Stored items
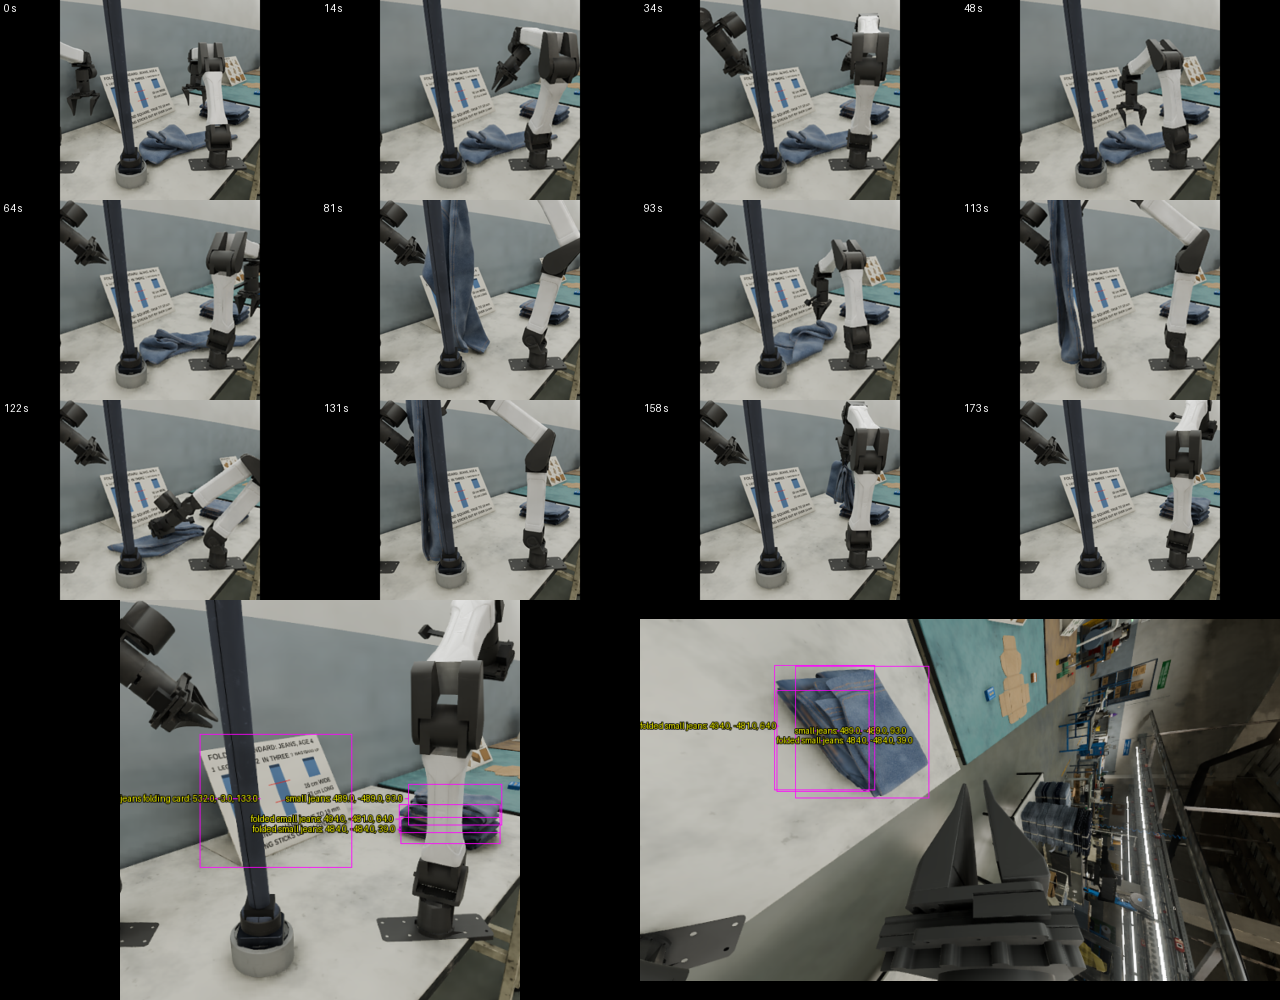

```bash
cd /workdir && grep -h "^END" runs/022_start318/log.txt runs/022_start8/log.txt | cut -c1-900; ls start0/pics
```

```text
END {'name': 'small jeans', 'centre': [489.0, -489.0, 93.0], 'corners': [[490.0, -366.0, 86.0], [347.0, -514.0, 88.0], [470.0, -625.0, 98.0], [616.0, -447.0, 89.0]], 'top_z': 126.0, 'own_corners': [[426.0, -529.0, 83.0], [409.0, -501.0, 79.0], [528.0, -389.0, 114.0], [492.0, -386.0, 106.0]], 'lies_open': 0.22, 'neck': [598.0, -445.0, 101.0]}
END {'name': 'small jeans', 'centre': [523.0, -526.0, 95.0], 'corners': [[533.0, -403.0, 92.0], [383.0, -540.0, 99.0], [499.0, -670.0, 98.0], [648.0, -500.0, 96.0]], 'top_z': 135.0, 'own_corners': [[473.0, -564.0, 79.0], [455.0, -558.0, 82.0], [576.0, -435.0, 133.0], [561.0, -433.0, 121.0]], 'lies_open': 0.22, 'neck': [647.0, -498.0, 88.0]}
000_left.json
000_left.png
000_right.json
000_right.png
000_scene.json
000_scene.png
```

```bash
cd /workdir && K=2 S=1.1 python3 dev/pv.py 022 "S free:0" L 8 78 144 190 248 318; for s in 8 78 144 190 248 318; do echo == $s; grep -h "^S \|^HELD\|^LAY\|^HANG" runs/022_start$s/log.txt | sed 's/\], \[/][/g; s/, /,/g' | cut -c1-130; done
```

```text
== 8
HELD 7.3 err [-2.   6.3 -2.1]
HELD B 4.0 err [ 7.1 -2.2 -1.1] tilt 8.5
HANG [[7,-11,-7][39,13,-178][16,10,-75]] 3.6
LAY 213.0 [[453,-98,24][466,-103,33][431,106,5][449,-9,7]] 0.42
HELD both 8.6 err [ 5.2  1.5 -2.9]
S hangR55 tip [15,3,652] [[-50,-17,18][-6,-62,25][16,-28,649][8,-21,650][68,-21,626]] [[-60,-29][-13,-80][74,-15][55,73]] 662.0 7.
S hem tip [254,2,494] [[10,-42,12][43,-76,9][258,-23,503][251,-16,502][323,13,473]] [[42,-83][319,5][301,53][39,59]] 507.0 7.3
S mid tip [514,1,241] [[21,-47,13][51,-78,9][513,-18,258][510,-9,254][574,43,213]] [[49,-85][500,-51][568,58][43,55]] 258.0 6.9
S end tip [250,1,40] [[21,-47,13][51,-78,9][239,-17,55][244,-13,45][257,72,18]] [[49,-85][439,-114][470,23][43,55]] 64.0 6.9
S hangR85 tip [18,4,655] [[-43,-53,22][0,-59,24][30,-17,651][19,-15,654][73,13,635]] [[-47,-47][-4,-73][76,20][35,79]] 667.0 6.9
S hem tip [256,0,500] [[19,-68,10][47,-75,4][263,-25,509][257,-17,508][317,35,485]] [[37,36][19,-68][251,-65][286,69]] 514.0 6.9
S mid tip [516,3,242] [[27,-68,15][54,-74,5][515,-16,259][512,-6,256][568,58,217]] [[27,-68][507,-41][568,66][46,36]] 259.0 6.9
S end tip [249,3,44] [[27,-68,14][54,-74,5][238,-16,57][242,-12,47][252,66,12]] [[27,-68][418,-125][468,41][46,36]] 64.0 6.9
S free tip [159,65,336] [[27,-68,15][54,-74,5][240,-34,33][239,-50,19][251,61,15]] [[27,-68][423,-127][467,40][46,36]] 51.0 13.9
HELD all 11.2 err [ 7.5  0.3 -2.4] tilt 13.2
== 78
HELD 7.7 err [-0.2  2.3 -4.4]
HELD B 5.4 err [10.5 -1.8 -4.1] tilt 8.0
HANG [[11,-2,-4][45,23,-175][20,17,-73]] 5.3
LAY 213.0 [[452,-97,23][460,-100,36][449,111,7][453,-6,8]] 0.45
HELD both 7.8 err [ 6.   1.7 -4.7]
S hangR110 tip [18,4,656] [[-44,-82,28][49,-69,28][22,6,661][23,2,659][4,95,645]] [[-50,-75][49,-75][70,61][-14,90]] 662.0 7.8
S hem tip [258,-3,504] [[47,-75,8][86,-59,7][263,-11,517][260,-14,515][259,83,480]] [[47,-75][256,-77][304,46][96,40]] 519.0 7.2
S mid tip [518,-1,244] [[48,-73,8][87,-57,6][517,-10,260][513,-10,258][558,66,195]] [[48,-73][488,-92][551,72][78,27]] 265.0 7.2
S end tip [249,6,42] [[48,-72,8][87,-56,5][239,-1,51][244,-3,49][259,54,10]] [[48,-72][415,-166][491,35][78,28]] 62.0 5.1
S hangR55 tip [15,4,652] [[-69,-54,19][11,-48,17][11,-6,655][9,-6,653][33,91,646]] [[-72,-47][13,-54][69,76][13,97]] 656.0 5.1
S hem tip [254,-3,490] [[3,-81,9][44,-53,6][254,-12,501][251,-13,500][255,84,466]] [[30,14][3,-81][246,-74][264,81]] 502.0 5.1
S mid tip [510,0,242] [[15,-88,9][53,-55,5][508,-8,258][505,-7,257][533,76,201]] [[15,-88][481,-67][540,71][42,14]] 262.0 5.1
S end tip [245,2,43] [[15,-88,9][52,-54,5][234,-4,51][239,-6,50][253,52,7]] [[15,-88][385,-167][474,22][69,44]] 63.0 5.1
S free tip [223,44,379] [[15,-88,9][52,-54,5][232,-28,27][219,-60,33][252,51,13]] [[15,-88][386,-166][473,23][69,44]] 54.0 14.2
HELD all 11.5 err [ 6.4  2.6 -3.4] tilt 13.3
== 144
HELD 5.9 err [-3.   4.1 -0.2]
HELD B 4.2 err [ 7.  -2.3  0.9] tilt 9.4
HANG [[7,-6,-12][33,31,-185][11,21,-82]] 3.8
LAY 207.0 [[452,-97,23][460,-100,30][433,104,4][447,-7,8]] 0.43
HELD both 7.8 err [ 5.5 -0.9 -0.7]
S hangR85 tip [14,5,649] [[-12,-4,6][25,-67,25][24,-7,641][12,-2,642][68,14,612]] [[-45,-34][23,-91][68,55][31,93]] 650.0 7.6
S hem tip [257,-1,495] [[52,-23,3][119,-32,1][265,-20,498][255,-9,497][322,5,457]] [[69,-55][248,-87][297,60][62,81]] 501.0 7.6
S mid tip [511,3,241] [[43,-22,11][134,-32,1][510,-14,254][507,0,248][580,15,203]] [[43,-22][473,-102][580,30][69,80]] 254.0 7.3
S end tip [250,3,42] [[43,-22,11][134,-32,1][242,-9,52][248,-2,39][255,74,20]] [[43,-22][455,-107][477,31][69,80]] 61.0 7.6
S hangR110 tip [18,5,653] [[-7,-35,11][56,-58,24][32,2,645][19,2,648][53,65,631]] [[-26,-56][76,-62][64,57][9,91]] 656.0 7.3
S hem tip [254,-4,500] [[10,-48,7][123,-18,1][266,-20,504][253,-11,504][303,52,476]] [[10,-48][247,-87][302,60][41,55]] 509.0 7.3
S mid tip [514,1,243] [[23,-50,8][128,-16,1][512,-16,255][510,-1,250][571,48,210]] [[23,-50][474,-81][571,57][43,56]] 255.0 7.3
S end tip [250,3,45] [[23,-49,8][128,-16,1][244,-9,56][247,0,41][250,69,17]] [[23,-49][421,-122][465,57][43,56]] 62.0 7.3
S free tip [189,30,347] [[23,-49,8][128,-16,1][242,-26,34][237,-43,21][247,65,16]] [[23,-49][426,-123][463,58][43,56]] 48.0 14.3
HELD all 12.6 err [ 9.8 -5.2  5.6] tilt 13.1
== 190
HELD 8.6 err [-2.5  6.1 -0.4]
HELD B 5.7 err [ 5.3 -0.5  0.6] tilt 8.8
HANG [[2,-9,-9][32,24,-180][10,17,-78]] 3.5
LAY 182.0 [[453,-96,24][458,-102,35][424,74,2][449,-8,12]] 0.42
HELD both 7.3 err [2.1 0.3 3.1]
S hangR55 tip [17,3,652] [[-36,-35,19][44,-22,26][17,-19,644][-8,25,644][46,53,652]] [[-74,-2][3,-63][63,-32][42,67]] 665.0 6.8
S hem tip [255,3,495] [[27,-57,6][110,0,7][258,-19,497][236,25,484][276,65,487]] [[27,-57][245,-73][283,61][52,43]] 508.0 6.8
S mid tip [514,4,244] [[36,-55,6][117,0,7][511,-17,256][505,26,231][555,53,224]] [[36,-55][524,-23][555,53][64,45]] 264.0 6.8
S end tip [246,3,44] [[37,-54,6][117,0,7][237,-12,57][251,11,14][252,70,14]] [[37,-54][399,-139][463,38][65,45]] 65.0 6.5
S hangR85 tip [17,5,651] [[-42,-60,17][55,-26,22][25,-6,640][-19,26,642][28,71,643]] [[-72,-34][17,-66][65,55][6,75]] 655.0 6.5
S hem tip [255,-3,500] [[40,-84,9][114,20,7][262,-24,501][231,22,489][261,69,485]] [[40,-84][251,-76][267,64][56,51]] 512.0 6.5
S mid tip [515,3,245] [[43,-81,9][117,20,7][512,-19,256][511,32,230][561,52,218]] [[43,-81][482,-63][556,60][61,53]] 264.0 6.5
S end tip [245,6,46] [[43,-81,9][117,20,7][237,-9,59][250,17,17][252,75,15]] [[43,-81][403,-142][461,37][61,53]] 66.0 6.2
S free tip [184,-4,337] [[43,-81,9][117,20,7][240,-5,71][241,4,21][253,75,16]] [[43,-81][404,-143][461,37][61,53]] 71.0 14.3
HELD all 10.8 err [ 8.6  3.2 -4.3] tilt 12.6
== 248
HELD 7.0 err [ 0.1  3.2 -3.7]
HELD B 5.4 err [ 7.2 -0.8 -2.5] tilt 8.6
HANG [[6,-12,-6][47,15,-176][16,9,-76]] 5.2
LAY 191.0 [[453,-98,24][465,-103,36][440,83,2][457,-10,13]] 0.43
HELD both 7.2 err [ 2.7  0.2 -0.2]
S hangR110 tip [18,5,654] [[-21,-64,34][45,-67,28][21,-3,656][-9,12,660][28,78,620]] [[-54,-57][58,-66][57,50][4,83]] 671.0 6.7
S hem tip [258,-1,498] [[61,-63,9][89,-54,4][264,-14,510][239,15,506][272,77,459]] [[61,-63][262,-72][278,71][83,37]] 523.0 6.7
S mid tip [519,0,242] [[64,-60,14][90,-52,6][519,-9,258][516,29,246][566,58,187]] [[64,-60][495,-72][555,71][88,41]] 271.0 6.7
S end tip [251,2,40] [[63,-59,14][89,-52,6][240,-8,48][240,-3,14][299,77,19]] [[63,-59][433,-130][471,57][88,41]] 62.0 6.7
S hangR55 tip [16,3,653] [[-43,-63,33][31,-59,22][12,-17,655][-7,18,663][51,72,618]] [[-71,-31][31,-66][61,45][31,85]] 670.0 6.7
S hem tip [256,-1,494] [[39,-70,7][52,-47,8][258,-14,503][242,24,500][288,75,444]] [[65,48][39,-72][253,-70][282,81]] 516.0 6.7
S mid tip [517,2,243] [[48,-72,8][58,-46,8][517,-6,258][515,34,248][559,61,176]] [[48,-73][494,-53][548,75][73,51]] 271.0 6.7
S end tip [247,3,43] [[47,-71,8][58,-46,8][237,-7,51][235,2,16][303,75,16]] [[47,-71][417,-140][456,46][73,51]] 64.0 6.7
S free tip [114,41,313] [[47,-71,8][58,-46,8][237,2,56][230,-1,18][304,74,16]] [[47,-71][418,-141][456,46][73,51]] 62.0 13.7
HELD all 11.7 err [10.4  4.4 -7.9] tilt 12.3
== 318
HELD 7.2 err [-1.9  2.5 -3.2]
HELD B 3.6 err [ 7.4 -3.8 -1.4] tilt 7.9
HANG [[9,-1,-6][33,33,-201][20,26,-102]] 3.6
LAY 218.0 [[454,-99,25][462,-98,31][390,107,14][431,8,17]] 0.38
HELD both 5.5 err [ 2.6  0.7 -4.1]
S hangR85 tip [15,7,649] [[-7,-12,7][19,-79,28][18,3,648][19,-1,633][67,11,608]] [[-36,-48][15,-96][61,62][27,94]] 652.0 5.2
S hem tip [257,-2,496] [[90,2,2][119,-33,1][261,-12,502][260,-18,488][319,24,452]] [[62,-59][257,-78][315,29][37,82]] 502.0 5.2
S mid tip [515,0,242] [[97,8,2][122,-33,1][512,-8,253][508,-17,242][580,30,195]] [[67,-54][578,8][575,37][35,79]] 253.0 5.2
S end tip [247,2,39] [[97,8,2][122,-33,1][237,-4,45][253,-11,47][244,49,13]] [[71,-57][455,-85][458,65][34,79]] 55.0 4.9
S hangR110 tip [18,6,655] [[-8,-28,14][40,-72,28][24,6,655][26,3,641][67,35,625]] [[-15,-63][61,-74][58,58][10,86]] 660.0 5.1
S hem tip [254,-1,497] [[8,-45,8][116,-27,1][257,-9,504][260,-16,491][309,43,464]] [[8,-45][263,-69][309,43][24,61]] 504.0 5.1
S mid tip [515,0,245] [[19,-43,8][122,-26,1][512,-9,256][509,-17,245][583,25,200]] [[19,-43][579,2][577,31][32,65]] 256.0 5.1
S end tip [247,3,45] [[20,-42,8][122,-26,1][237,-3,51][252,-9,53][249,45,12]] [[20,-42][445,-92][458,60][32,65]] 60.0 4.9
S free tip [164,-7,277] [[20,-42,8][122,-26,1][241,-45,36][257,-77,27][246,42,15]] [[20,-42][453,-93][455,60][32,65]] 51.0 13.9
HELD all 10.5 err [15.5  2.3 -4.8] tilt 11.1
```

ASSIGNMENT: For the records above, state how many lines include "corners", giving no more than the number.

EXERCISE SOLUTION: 2